Lockdown has affected everyone in different ways, giving some more time to use their creativity, but for others, they’ve found it hard to make the most of their lockdown nights as they just can’t connect with the reading they love so much. Has lockdown affected your writing in any way?

Lockdown definitely affected me. I was working on the fourth Simon Westow novel, almost halfway through. But those novels are fuelled by anger, and suddenly that was an emotion in very short supply. So I’ve put that aside, and started another Tom Harper, set in 1917, where sorrow can pervade things. Along with solving a crime that’s trying to undermine society, of course. By keeping my routine, it helps keeps me steady. Yet I also know I have plenty of time to write this. I had been doing a thousand words a day. The need for that has vanished. For me, the thing is to avoid the sensation for free fall. But I do still read a lot. The perfect escape, as I watch very little TV.
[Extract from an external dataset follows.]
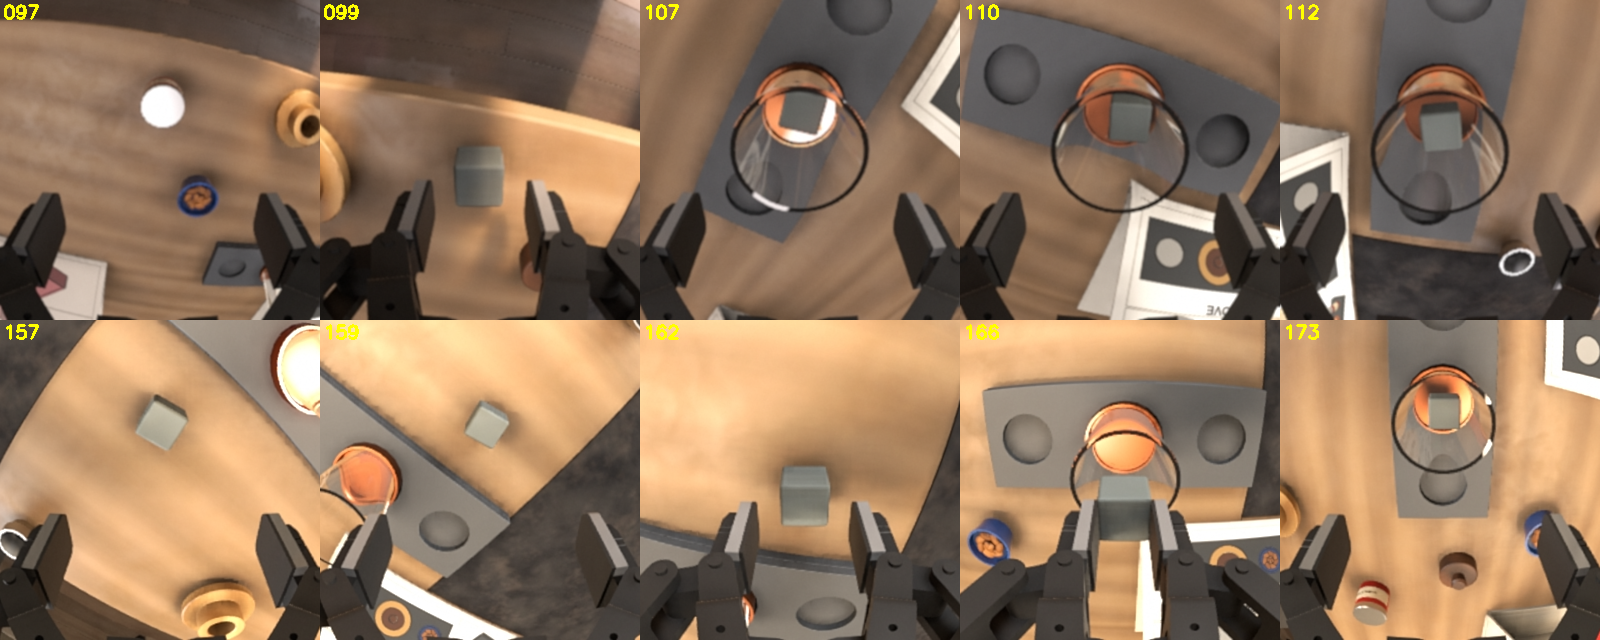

What is your desert-island read? 

If it existed, I’d take the complete works of P.G. Wodehouse.

What is your writing process like? Do you have a routine? A favourite place to write?

We have a small place, so I don’t have a separate room for writing. The computer is set up on the table in the living room. But I get to look out on trees and the fields beyond. I’m an early riser, usually around four thirty. I’ll make a cup of tea, check emails and news and start writing by five. At the present, my quota is five hundred words a day. I’ll break to eat breakfast, then go back and finish. After that, it’s often allotment time, come back and shower and get to other work – reviews, maybe some work on a different book. And reading.

Do you have any writing tips to share? 

Write every day. Establish a routine. The more you write, the more you learn, and the better you become. You don’t have to produce volumes every day, but you’ll find it starts to flow more easily

Finally, most important question. Favourite writing snack?!

Good cheese, in moderation. I’ve become a big fan of Coverdale, from my local cheesemonger (they deliver).


Chris’s latest novel Molten City (Tom Harper series) is out now and his next book The Anchoress of Chesterfield (John the Carpenter series) is coming out in June 2020.